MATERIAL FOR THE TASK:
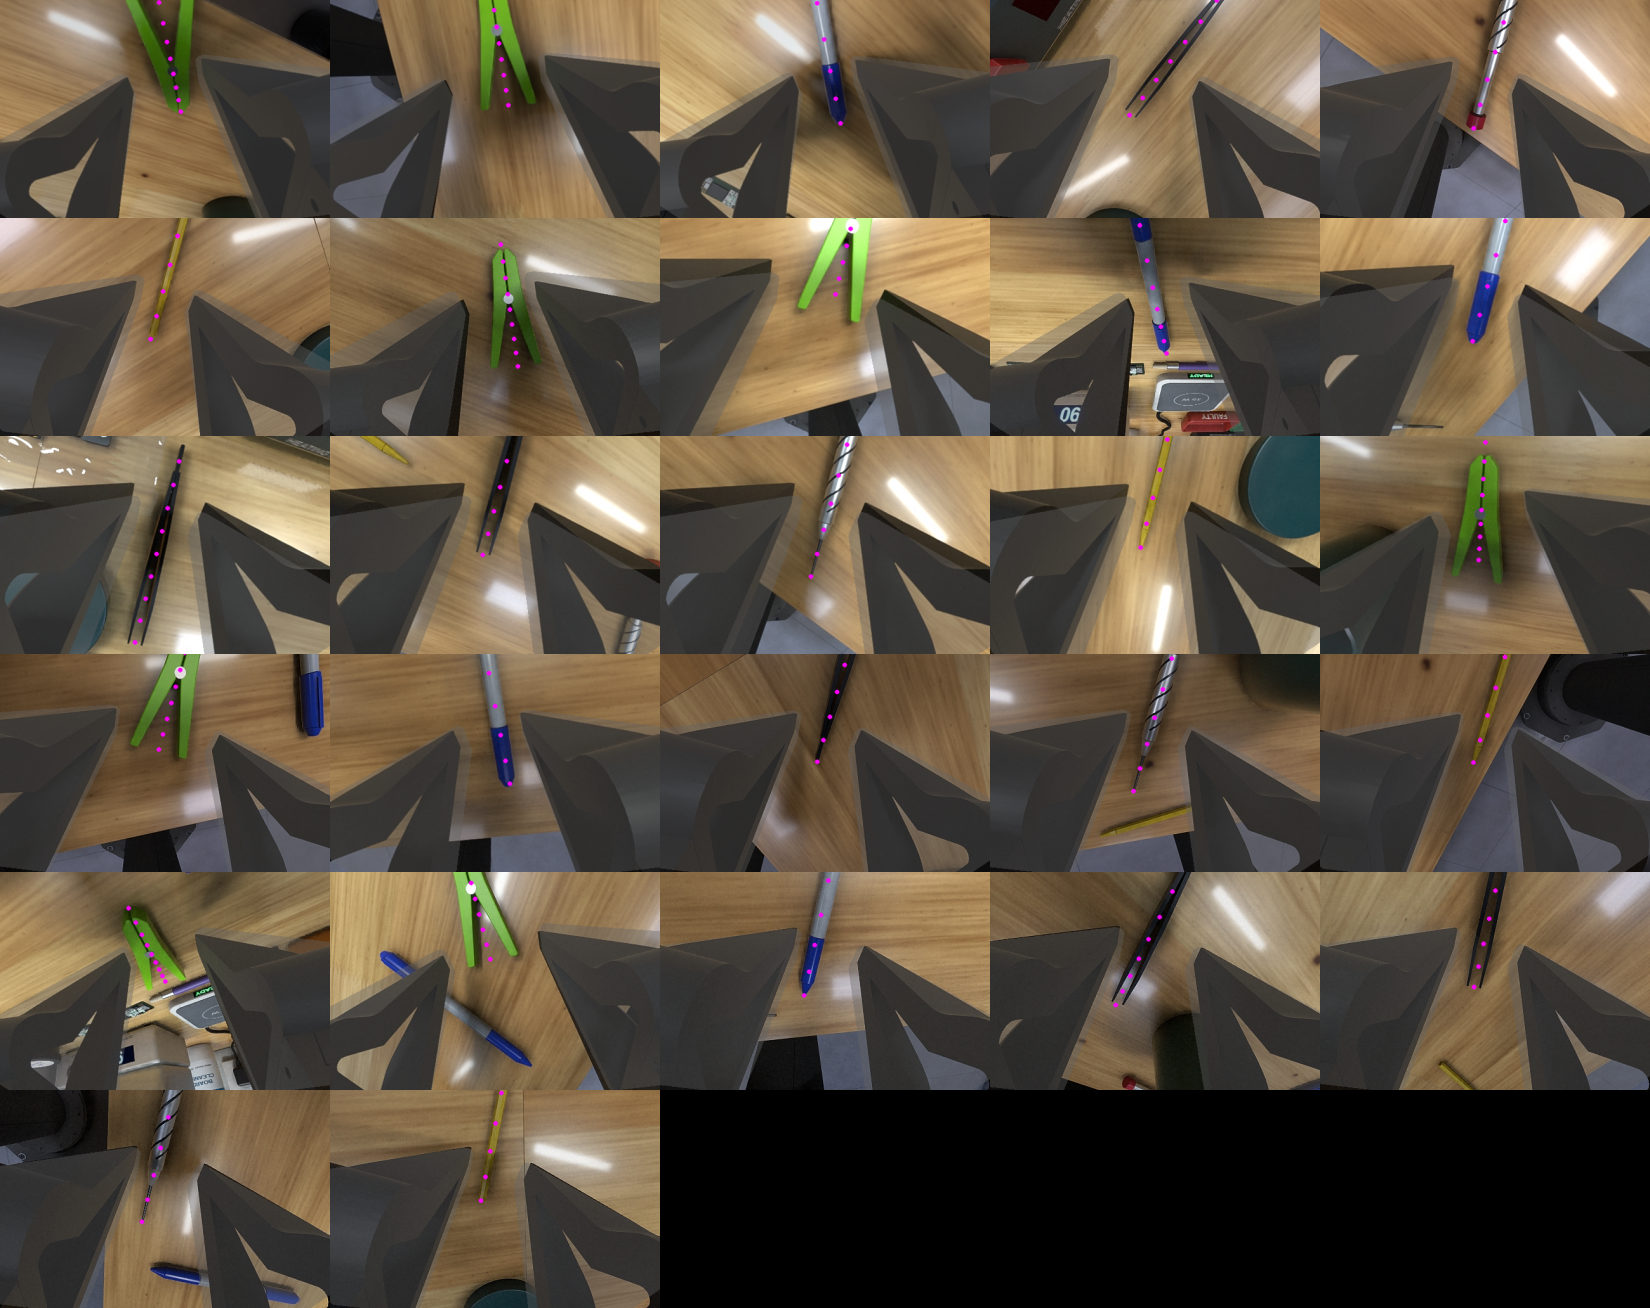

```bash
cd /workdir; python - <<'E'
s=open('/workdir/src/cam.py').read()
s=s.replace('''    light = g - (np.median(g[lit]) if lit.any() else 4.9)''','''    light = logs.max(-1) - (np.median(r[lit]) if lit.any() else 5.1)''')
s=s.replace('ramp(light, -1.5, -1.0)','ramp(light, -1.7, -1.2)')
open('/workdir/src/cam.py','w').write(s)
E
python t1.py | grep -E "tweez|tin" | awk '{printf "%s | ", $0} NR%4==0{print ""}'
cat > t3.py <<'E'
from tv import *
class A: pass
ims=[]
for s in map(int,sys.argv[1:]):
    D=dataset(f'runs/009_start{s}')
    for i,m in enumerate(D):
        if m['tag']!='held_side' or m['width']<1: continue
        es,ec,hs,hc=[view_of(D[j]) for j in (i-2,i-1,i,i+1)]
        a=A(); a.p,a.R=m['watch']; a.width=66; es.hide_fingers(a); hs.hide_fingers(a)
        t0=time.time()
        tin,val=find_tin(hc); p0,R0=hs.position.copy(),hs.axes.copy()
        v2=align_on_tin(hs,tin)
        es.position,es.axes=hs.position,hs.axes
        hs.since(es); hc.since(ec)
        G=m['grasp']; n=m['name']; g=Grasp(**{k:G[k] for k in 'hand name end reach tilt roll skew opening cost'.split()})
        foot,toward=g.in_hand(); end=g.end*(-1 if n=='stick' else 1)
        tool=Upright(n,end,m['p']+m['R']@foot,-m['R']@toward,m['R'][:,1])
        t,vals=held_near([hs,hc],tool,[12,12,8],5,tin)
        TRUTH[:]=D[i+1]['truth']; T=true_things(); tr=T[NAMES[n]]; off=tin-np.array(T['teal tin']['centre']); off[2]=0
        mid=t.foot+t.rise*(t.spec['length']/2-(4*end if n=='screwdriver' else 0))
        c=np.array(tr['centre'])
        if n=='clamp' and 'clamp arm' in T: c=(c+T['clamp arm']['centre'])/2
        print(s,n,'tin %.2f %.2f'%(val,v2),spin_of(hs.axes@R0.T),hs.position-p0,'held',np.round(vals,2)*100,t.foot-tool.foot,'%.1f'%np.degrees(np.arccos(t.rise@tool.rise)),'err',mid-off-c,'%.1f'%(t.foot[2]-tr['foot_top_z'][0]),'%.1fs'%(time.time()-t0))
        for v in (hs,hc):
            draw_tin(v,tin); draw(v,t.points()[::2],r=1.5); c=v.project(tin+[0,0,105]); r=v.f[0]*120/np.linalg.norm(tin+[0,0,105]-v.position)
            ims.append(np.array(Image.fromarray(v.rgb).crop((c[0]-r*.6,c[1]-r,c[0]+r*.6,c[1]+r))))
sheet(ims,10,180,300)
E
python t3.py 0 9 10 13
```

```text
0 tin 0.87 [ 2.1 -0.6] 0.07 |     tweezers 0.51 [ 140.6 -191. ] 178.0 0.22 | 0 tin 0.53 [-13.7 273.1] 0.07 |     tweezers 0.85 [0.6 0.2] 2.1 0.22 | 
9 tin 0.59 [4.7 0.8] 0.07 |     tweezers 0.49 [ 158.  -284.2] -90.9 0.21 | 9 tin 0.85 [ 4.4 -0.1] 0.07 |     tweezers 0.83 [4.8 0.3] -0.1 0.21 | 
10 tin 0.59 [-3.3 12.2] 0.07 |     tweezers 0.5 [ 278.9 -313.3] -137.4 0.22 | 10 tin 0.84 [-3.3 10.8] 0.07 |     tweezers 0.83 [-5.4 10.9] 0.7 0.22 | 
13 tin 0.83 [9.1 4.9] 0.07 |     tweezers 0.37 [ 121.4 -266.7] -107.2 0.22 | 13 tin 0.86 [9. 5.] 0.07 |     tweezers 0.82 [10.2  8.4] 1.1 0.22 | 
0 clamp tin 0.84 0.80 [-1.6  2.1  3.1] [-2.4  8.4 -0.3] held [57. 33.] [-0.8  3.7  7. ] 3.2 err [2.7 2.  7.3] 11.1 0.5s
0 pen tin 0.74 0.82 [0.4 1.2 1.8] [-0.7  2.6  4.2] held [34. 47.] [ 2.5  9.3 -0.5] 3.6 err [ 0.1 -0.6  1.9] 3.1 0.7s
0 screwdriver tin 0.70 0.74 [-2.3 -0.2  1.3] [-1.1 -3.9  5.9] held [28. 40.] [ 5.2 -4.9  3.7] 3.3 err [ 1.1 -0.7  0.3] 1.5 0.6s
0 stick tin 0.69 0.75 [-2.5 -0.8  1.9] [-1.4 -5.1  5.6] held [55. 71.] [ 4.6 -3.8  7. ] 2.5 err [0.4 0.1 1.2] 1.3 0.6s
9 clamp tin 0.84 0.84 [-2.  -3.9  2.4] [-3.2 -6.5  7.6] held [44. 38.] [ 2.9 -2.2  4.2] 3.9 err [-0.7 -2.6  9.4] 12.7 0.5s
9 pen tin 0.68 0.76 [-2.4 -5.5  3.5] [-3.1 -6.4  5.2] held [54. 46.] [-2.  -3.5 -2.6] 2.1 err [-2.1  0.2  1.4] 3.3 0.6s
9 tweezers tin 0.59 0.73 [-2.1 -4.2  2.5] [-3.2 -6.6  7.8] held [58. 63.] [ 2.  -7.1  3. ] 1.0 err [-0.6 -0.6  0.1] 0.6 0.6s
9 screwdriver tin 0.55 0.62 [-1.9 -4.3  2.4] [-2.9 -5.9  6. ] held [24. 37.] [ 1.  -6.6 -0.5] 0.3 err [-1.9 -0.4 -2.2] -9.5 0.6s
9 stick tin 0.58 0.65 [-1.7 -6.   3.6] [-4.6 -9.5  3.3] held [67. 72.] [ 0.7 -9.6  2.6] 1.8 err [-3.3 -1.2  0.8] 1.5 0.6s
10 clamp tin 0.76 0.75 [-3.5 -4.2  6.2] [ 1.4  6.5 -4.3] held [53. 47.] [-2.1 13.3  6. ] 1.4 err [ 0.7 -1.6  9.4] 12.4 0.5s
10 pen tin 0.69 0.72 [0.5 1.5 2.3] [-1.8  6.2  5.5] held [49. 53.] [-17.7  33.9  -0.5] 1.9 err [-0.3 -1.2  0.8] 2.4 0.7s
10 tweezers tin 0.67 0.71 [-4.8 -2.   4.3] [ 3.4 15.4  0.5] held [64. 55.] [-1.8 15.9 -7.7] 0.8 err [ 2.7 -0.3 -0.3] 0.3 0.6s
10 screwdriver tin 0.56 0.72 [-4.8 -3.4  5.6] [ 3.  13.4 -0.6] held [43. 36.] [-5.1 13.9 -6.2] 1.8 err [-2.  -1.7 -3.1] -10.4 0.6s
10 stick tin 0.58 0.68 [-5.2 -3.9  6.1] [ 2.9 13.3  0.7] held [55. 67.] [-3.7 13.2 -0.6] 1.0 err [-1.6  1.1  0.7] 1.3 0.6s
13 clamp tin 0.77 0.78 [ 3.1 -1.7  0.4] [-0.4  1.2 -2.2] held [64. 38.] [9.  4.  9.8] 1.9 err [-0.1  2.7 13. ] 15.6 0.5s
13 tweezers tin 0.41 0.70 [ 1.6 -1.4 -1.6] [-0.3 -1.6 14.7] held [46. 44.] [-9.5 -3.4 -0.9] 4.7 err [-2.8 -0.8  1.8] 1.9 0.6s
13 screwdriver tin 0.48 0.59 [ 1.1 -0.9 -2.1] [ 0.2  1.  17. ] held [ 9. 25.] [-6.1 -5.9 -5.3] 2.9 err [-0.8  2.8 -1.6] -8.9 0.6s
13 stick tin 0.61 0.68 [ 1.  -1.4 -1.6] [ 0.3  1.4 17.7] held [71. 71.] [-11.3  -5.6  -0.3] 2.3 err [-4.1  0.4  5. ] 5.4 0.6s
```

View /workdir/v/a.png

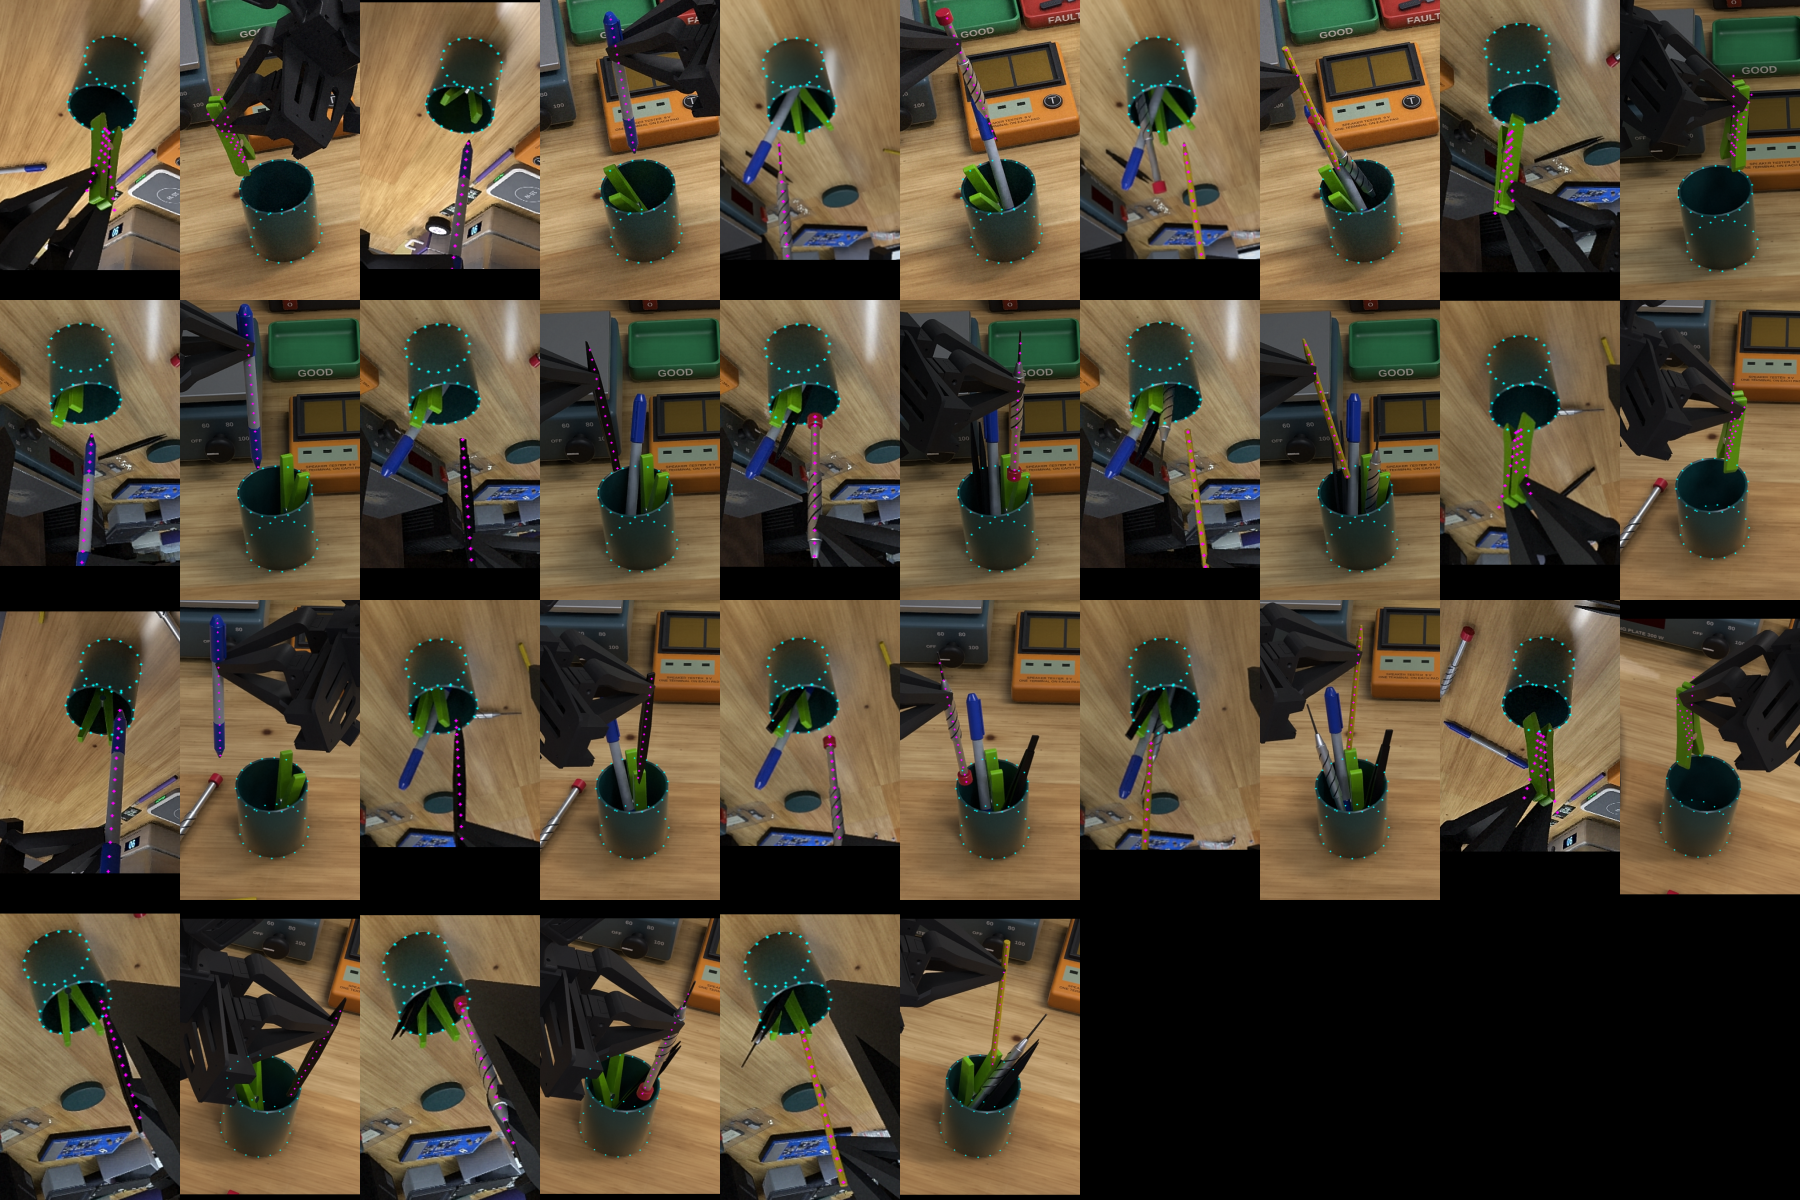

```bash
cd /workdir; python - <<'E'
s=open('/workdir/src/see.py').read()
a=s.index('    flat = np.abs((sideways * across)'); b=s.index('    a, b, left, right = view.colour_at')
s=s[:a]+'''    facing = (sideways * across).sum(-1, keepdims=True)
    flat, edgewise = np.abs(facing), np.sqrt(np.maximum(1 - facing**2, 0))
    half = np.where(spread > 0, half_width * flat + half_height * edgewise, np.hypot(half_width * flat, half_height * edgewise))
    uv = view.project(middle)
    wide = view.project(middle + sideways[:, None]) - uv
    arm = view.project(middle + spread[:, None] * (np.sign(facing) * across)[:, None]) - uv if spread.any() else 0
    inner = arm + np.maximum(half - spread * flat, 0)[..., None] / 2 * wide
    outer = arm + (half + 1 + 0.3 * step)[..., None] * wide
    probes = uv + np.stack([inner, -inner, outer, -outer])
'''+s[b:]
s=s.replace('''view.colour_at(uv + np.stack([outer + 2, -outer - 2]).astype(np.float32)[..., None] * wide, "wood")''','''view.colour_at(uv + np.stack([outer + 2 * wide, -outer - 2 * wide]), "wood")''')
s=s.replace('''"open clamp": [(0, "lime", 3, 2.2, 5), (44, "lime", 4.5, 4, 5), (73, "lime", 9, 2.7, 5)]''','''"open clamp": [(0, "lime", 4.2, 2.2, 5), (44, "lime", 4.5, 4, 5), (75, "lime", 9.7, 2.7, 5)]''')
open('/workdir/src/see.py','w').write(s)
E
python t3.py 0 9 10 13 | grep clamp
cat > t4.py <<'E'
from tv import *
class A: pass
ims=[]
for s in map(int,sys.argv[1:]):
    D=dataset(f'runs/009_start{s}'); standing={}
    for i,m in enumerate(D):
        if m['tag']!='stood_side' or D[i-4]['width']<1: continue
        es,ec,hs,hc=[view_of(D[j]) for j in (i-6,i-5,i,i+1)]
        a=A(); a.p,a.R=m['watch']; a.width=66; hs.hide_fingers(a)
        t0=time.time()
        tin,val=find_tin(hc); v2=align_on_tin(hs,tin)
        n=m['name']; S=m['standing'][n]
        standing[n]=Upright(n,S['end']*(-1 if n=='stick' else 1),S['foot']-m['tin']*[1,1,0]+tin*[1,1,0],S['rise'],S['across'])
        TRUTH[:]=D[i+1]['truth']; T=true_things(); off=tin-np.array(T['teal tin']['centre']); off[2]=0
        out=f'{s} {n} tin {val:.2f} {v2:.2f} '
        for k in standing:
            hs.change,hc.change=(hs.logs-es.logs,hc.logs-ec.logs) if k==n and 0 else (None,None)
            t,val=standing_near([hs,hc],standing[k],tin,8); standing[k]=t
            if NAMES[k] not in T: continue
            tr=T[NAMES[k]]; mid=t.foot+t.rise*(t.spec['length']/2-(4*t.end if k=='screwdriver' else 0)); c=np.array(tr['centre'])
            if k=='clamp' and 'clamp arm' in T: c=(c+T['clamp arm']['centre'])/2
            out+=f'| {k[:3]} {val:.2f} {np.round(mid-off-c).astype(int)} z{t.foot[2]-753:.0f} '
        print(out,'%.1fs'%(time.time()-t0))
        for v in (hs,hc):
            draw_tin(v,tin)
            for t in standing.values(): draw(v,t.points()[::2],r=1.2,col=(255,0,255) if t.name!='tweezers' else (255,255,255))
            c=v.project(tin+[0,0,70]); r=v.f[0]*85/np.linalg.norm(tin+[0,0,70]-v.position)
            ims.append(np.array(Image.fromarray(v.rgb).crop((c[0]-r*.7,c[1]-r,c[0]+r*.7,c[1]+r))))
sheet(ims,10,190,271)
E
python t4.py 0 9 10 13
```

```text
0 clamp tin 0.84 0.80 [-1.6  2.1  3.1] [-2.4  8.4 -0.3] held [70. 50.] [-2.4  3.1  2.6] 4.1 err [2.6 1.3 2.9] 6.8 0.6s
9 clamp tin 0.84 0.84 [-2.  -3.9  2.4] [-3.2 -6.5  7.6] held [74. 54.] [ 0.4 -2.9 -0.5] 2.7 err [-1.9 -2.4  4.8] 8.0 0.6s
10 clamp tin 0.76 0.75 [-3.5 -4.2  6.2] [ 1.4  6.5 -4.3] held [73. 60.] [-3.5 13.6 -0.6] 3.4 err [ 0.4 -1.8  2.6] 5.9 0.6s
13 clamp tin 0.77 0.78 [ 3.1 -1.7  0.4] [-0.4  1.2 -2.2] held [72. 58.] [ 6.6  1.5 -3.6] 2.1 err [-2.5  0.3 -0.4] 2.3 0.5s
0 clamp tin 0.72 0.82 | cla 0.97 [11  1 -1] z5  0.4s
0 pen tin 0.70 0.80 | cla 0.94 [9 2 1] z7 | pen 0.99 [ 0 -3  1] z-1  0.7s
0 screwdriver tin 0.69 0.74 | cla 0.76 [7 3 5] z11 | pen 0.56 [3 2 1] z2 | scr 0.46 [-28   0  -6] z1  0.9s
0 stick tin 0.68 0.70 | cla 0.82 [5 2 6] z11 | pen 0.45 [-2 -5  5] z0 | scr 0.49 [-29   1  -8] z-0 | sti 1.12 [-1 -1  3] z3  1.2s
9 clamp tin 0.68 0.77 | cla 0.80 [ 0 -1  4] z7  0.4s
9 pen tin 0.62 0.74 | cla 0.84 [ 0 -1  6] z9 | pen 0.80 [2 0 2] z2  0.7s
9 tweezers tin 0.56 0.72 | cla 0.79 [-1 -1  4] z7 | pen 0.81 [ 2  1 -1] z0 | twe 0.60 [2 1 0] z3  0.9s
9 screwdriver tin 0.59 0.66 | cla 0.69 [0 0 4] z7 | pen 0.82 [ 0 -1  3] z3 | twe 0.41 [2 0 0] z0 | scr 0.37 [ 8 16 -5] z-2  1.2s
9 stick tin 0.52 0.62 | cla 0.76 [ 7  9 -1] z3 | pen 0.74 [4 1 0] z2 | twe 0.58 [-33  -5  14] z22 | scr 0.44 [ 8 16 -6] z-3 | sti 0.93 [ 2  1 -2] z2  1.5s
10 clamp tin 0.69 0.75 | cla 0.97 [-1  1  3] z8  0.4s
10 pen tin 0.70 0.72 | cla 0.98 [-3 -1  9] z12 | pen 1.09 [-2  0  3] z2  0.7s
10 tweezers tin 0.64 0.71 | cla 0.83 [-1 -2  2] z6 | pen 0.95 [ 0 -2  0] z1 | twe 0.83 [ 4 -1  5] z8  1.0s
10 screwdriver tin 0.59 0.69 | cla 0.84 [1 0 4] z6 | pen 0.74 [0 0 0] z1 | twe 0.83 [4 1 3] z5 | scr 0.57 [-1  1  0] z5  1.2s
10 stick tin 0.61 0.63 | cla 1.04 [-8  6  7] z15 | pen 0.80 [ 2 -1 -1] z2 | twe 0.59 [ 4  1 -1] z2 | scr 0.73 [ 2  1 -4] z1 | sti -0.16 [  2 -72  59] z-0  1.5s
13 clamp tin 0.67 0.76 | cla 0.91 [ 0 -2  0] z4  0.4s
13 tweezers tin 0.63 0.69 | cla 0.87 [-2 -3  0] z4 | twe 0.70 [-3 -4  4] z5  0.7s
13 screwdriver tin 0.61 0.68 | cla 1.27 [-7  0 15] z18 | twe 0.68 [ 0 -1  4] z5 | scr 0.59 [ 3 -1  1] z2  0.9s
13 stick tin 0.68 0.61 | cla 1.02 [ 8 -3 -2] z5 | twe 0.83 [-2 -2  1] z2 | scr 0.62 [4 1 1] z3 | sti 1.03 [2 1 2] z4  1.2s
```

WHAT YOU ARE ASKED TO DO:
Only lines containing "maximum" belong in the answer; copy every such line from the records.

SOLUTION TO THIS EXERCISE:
    flat, edgewise = np.abs(facing), np.sqrt(np.maximum(1 - facing**2, 0))
    inner = arm + np.maximum(half - spread * flat, 0)[..., None] / 2 * wide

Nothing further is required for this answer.